Our 24/7 crisis assessment and mental health team accepts walk-in patients and patients coming from TriStar Centennial Medical Center's emergency room. Resulting care may include inpatient or intensive outpatient care, or referrals to specialists.

TriStar Centennial Parthenon Pavilion's Community Assistance Program (CAPS) is a 24 hour-a-day, 7 day-a-week service that provides crisis assessment and evaluation for you or a loved one who is experiencing severe emotional or mental distress. We serve walk-in patients as well as patients from TriStar Centennial Medical Center's emergency department. Assessments are performed by registered nurses or highly prepared staff members to determine the appropriate level of care specific to you or any of our patients. Possible treatment options include inpatient treatment, intensive outpatient care or outpatient referrals to other specialists.

If you come to us and have decision-making capacity, you have the right to determine who is notified of your admission and what information is shared. However, if at admission you or your loved one lacks the ability to make decisions, a legally appointed healthcare surrogate can also be allowed to make treatment decisions, sign consents for treatment and release certain information on behalf of you or any patient who lacks decision-making capacity. Examples of surrogates include:

  • Advance Directive forms or plans
  • Legally appointed surrogate
  • Conservator or guardian
  • Any individual granted durable power of attorney
  • Health care agent

Advance Directive forms and information may be found on the Tennessee state website.

If no such surrogate is present at the time of admission and the treatment team feels it is necessary to contact family, significant others and/or caregivers, a treatment review committee (TRC) may be called together to give permission for release of information. When you regain decision-making capacity, or when a healthcare surrogate is present, then the choices regarding your information will be returned to the correct parties (Tennessee Code Annotated 33-6-107). We understand the value of privacy, but safety must always come first.

Preparing for inpatient care

The need for hospitalization can be a frightening prospect, whether it's for yourself or someone close to you.
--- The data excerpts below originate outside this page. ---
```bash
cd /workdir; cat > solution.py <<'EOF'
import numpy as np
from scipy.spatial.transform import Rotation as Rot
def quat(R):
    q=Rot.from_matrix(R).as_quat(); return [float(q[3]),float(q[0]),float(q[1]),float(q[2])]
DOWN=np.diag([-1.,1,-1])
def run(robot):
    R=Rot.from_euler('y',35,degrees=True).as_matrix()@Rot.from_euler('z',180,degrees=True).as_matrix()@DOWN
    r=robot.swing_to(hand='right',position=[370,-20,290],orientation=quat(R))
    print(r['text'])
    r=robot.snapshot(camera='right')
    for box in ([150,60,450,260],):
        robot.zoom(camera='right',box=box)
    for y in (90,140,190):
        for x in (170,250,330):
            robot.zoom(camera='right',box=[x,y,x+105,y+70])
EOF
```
However, there are ways to make the experience less intimidating, such as making sure that you bring the right things with you for your stay.

What you should bring

One of the ways that you can help yourself or someone else feel less anxious and more secure is to make sure that you have clean, familiar and comfortable clothing. We strongly encourage all our patients to bring three changes of clothes which do not have any accessories like belts, ties, scarves or strings. Because of safety concerns, these items and any pieces of clothing that have non-removable ties, laces or belts, will be stored safely in a secure locations. It's a good idea to keep this in mind when packing. If possible, money, checkbooks, identification cards, credit cards, insurance cards, medications and tobacco products should be sent home with family members or other trusted individuals. If this isn't possible, these things will be cataloged by staff and locked in a secure area until you are discharged. For infection control purposes, personal blankets, pillows or stuffed animals will be kept in the personal items room and returned to you on discharge if they cannot be sent home with family members. If it would make you feel better to bring them with you for admission you can, but unfortunately, we can't allow them to be kept in your room with you. Sharp items such as razors, metal nail files, nail clippers and tweezers will be stored in locked area, but can be checked out at designated time periods throughout the day. This is to keep you and others safe during your time with us, while also allowing you the freedom to maintain your health and comfort.